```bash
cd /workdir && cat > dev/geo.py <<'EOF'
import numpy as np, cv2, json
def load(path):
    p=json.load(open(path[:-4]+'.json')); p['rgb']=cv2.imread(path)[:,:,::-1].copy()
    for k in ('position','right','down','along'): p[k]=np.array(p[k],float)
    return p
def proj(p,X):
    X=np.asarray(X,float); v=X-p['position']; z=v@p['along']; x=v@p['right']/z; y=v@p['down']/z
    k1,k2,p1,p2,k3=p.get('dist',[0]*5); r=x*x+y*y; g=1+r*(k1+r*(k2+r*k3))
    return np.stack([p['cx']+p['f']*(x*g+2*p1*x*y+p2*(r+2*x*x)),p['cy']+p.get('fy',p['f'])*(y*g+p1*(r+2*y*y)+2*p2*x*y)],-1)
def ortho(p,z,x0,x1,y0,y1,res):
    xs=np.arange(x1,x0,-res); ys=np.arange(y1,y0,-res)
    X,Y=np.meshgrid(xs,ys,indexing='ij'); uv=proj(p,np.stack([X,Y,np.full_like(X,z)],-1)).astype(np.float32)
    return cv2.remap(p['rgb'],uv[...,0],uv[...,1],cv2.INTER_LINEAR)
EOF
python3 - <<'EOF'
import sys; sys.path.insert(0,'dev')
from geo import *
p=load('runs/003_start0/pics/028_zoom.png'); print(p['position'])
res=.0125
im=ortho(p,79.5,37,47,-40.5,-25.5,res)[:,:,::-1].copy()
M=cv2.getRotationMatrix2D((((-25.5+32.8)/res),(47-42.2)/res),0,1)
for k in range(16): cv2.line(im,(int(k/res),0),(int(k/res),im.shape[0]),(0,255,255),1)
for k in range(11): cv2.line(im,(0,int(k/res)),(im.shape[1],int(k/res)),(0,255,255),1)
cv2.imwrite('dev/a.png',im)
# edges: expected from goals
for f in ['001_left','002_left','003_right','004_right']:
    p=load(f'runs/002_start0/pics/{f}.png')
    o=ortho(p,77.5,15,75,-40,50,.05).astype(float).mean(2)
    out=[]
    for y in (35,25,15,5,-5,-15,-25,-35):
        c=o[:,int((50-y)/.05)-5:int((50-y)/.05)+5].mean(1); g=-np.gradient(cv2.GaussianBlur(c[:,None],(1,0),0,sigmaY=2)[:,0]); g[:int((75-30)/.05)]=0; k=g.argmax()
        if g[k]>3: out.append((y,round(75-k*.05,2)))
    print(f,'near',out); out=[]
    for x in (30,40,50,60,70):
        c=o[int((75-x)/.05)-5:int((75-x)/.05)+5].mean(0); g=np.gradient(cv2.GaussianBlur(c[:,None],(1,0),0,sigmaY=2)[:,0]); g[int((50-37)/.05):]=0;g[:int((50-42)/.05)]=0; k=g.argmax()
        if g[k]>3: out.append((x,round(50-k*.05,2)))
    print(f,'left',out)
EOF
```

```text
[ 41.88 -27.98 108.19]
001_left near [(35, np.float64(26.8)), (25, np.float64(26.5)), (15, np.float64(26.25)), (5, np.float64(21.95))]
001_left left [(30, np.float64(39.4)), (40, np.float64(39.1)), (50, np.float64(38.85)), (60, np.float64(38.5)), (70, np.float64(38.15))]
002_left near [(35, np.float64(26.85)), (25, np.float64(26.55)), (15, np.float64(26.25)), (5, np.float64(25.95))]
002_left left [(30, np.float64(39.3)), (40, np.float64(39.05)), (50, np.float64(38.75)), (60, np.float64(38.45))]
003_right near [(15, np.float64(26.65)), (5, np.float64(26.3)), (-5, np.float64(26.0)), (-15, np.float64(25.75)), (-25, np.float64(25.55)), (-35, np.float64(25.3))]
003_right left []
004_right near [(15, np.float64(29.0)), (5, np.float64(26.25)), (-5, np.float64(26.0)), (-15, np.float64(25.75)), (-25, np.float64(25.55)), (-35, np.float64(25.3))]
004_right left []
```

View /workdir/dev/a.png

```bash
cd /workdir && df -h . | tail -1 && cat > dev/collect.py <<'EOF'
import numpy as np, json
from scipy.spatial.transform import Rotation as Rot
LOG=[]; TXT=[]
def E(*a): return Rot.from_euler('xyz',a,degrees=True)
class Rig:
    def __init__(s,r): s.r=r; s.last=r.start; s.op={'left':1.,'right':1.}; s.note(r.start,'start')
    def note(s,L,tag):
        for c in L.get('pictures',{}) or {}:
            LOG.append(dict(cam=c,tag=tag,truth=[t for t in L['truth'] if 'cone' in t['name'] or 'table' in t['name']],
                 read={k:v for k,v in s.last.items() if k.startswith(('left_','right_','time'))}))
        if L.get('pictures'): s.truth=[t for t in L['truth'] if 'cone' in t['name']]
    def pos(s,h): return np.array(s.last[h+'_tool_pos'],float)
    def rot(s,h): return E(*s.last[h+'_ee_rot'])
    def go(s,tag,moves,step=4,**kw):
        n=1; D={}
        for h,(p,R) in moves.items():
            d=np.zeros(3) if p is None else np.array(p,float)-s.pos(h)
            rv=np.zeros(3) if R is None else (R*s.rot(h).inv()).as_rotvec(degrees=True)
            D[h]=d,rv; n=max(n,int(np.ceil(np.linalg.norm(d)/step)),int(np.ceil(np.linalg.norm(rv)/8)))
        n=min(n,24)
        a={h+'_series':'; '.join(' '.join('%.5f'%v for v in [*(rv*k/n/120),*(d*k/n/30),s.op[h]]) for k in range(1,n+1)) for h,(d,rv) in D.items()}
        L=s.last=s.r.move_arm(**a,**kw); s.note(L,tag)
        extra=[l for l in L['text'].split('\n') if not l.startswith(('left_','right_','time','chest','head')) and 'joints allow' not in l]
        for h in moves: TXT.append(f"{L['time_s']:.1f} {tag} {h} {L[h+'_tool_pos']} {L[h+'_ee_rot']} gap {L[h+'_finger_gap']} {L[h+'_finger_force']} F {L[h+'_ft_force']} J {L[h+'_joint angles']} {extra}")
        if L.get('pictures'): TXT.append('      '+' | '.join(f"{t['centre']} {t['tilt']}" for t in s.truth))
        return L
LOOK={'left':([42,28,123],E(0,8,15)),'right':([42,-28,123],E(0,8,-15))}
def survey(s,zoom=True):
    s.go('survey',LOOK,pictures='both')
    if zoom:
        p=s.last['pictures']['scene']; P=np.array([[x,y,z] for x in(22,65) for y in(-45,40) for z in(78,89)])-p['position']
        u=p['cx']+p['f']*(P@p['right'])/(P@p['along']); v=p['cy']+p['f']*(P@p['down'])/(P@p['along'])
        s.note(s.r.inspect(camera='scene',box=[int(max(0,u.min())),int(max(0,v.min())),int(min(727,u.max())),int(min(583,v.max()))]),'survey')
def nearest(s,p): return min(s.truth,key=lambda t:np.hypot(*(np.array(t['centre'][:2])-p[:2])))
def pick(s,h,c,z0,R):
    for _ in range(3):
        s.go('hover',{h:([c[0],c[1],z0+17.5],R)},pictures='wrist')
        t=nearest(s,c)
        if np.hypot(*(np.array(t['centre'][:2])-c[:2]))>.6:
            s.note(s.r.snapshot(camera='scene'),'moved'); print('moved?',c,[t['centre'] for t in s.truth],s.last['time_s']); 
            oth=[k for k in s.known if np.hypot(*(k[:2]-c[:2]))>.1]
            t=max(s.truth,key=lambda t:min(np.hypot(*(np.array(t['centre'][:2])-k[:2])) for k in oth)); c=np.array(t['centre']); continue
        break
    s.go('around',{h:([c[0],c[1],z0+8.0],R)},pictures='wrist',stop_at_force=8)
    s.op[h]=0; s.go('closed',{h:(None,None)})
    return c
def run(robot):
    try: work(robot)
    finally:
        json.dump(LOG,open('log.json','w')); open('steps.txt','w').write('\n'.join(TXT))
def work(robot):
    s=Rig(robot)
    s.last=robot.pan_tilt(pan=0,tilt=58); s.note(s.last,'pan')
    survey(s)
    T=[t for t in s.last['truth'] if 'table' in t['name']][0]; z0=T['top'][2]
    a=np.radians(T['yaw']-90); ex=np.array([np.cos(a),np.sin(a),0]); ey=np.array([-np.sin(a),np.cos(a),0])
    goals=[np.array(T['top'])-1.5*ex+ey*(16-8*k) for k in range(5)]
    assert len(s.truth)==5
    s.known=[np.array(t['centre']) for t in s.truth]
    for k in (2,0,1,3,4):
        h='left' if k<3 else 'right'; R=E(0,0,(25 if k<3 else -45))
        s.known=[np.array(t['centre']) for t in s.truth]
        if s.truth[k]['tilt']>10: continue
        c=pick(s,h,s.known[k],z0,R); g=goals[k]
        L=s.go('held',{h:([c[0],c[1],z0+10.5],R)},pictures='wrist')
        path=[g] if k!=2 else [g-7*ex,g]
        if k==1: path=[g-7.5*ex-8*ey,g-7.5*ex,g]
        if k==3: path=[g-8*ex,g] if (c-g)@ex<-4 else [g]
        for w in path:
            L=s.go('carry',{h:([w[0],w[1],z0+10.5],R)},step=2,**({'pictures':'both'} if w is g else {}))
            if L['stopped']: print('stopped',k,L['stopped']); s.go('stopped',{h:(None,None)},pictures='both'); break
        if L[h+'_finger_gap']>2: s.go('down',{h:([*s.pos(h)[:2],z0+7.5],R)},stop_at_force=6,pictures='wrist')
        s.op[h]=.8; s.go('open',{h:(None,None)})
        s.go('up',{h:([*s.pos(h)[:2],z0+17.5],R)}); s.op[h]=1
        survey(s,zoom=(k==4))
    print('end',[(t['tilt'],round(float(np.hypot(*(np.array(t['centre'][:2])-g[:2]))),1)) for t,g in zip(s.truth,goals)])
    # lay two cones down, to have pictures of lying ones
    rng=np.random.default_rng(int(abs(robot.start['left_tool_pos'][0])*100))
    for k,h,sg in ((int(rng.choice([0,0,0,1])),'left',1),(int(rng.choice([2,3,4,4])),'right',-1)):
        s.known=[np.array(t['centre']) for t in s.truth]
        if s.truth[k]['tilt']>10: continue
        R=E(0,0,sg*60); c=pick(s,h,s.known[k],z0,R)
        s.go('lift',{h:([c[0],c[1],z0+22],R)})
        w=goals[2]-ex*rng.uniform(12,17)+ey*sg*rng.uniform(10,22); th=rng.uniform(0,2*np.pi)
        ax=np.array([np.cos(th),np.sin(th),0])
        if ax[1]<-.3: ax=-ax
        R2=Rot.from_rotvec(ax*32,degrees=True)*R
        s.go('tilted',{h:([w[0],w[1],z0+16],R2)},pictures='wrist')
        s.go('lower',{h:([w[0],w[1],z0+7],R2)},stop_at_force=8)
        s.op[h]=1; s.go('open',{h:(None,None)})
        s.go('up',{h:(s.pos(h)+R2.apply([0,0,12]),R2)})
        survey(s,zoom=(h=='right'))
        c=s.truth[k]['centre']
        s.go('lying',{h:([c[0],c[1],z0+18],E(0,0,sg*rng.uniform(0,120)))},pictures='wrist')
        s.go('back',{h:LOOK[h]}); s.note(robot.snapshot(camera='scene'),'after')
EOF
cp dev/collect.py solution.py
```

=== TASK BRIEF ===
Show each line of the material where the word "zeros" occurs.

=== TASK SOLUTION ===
            d=np.zeros(3) if p is None else np.array(p,float)-s.pos(h)
            rv=np.zeros(3) if R is None else (R*s.rot(h).inv()).as_rotvec(degrees=True)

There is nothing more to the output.